Miré mi habitación, mi refugio en la soledad, donde la luz tenue se filtraba a través de las cortinas cerradas, dibujando sombras largas y melancólicas.

Los libros se amontonaban desordenadamente sobre la mesita de noche, testigos silenciosos de las horas que había pasado sumergida en sus páginas, intentando escapar de la realidad.

La cama, deshecha por el peso de mi cuerpo cansado, se convirtió en mi único consuelo, un lugar donde podía esconderme del mundo exterior y lamer mis heridas.

El aire estaba cargado de un silencio denso, roto solo por el murmullo lejano de la casa, recordándome que, a pesar de mi aislamiento, no estaba completamente sola.

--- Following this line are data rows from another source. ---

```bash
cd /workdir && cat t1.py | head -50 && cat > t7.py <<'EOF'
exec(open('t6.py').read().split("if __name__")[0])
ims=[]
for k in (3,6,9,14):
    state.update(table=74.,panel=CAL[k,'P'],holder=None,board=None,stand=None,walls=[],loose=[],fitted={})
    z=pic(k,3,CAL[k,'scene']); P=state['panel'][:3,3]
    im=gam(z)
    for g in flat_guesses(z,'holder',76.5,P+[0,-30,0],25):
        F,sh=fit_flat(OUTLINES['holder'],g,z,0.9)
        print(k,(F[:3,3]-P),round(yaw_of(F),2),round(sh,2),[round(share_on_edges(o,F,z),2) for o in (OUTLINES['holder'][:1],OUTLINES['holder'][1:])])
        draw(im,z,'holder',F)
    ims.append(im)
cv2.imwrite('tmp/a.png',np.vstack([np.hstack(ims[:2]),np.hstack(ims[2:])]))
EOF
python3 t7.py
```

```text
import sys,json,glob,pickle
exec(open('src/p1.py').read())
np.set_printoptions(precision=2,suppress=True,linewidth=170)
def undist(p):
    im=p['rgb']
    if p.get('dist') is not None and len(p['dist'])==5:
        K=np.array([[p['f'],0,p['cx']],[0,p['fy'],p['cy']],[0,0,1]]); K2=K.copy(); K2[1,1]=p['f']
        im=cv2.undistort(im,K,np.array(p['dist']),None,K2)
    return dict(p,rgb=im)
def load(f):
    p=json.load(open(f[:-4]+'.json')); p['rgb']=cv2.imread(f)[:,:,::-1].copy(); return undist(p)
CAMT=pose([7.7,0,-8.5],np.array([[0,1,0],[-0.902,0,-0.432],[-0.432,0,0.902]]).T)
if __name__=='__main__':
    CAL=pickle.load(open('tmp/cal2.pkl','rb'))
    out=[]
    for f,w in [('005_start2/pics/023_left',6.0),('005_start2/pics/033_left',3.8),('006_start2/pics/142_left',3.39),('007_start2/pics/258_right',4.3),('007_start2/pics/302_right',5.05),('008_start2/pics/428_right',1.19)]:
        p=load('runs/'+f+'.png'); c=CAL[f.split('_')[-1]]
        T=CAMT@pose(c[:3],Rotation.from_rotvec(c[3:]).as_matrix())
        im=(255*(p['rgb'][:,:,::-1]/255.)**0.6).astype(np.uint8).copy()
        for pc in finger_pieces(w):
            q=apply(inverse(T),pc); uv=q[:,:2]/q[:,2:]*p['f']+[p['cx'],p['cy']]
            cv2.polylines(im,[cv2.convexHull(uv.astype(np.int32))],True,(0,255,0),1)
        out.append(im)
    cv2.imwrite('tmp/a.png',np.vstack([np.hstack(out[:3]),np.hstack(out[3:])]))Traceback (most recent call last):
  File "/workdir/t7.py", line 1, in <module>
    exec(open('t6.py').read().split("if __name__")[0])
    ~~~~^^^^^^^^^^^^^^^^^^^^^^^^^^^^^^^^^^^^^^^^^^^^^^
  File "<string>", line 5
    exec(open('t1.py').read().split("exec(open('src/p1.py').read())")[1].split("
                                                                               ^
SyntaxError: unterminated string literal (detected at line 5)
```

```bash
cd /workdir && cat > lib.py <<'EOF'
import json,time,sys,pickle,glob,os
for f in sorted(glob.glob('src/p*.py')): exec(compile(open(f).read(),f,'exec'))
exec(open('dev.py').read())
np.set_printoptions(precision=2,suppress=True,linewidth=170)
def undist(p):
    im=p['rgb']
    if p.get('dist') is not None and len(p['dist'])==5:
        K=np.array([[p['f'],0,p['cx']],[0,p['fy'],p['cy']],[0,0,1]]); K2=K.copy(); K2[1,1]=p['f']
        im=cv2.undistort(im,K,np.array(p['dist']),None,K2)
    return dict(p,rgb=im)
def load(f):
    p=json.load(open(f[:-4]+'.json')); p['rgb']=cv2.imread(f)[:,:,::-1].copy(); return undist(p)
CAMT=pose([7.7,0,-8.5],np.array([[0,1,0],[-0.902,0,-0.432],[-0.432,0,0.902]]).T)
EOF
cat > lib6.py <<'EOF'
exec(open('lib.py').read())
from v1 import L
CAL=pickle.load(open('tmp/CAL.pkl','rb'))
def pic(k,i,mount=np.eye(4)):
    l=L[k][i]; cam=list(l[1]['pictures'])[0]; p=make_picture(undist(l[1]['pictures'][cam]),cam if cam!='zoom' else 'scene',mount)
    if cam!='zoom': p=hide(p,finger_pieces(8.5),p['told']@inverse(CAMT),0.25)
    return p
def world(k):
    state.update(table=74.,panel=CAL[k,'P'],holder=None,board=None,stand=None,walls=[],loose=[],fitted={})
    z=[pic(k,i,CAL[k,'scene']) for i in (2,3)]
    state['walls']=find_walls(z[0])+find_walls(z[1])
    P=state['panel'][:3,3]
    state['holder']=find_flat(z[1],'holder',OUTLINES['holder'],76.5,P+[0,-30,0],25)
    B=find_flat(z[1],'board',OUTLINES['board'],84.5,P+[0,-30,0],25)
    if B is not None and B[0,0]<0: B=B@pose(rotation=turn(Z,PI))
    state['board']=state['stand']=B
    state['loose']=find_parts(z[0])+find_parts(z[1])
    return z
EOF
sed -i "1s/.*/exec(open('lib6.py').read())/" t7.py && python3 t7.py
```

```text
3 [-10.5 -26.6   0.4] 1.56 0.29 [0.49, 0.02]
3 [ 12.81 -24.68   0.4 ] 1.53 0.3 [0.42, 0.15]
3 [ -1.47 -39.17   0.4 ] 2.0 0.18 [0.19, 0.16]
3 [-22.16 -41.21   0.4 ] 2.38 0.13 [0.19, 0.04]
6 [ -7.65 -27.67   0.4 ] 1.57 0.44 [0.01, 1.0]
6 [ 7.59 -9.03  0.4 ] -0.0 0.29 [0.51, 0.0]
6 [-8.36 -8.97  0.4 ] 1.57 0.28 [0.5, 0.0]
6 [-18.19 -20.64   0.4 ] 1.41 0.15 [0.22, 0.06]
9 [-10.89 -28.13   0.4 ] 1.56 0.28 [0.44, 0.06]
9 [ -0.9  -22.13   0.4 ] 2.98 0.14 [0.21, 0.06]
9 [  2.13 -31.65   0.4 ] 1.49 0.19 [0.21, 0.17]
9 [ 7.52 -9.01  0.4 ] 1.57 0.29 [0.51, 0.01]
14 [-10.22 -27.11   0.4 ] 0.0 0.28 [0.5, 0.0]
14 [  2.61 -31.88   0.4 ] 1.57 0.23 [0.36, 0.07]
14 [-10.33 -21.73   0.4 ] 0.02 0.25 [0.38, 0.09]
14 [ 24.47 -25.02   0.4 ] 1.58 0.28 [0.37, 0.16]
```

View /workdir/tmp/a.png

Al bajar, encontré a mis padres en la cocina, la luz del sol matutino entraba por la ventana y resaltaba el vapor del café en sus tazas. Ambos se giraron sorprendidos al verme.

—¡Hija! —exclamó mi madre, con una sonrisa que iluminó su rostro—. ¡Qué alivio verte! Nos tenías muy preocupados. Tu padre y yo no sabíamos qué hacer. Mi padre se acercó y me dio un abrazo rápido, pero apretado, como si quisiera asegurarse de que estaba realmente ahí.